Ingredients

  • 1 pound medium shrimp
  • 2 stalks celery, chopped
  • 3 bay leaves
  • 4 tablespoons olive oil
  • 3 cups okra, sliced
  • 4 cloves garlic, minced
  • 1 large onion, diced
  • 1 large bell pepper, diced
  • 1 28-ounce can tomatoes, drained and coarsely chopped
  • 1 teaspoon salt
  • ½ teaspoon cayenne
  • ½ teaspoon black pepper
  • 1 teaspoon dried thyme
  • 1 pound lump and/or backfin crab meat
  • 24 shucked oysters, with liquor
  • Nutritional Information
    • Nutritional analysis per serving (6 servings)

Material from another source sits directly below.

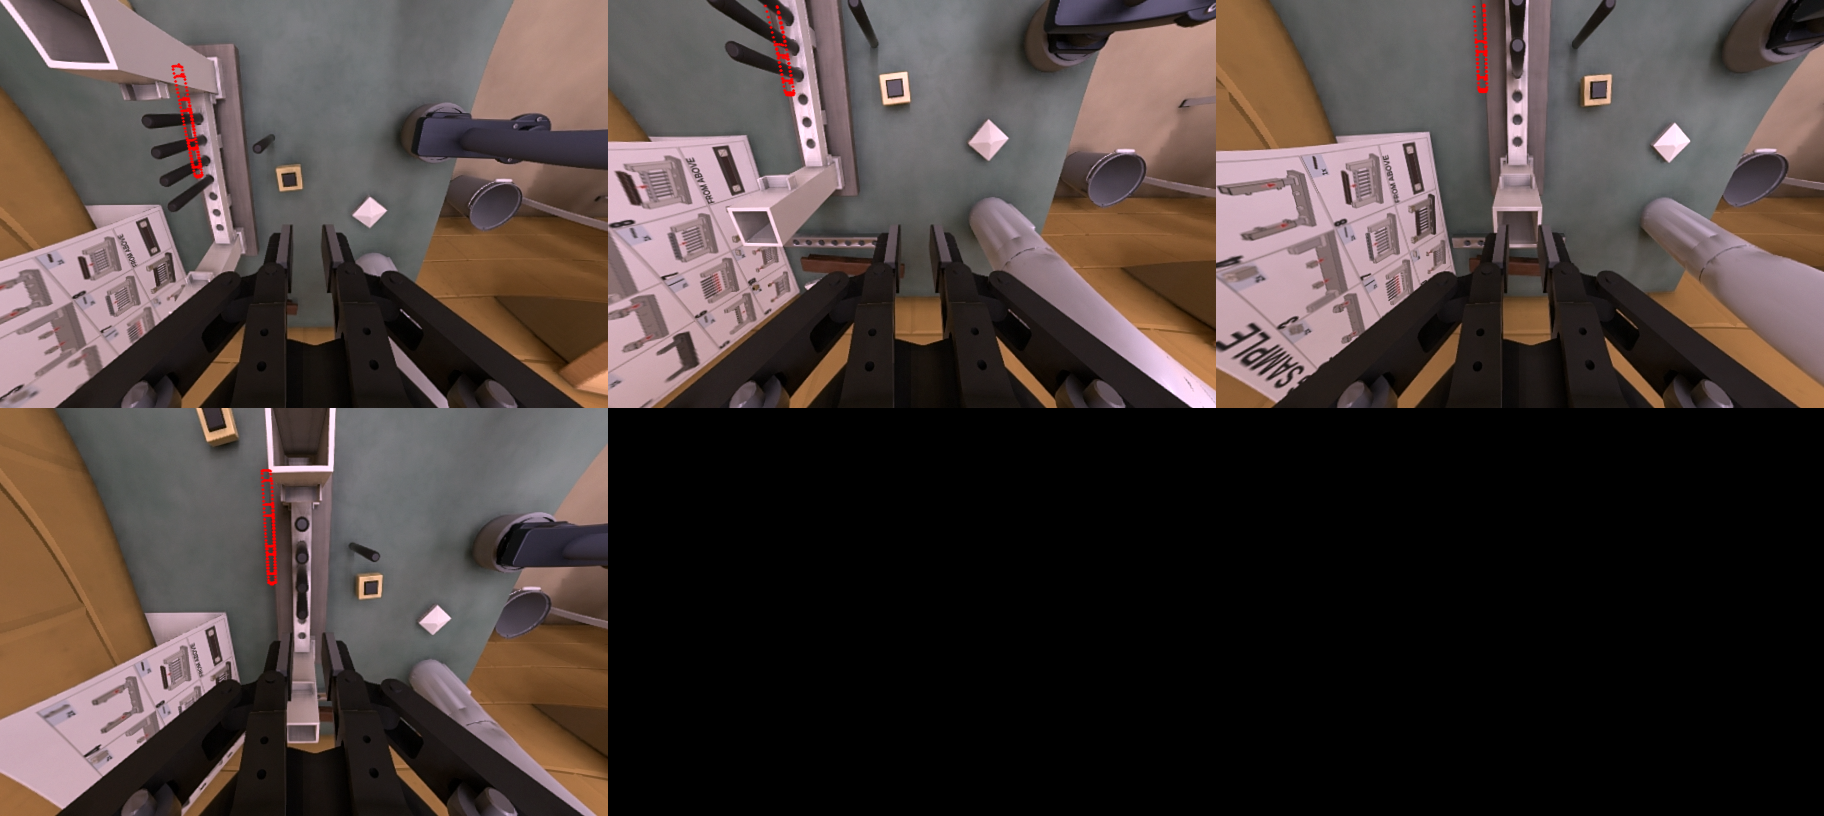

      430 calories; 15 grams fat; 2 grams saturated fat; 0 grams trans fat; 7 grams monounsaturated fat; 3 grams polyunsaturated fat; 23 grams carbohydrates; 5 grams dietary fiber; 6 grams sugars; 50 grams protein; 295 milligrams cholesterol; 1278 milligrams sodium

    • Note: Nutrient information is not available for all ingredients. Amount is based on available data.

6 to 8 servings

Preparation

  1. Peel and devein shrimp, reserving heads and shells in a 6-quart stockpot. Add 12 cups water, 1 stalk celery and bay leaves, and simmer 30 minutes over medium heat.
  2. Heat 2 tablespoons oil in a large skillet, and saute okra over gentle heat, stirring continuously, until dry, about 20 minutes.
  3. In another large skillet, heat remaining oil, and saute remaining vegetables with salt, cayenne and pepper until soft. Strain stock into clean pot, add vegetable mixture with thyme and simmer 30 minutes. Add shrimp, and simmer 10 minutes. Turn off flame. Add crab meat and oysters. Season with cayenne and pepper. Wait at least 5 minutes before serving over rice.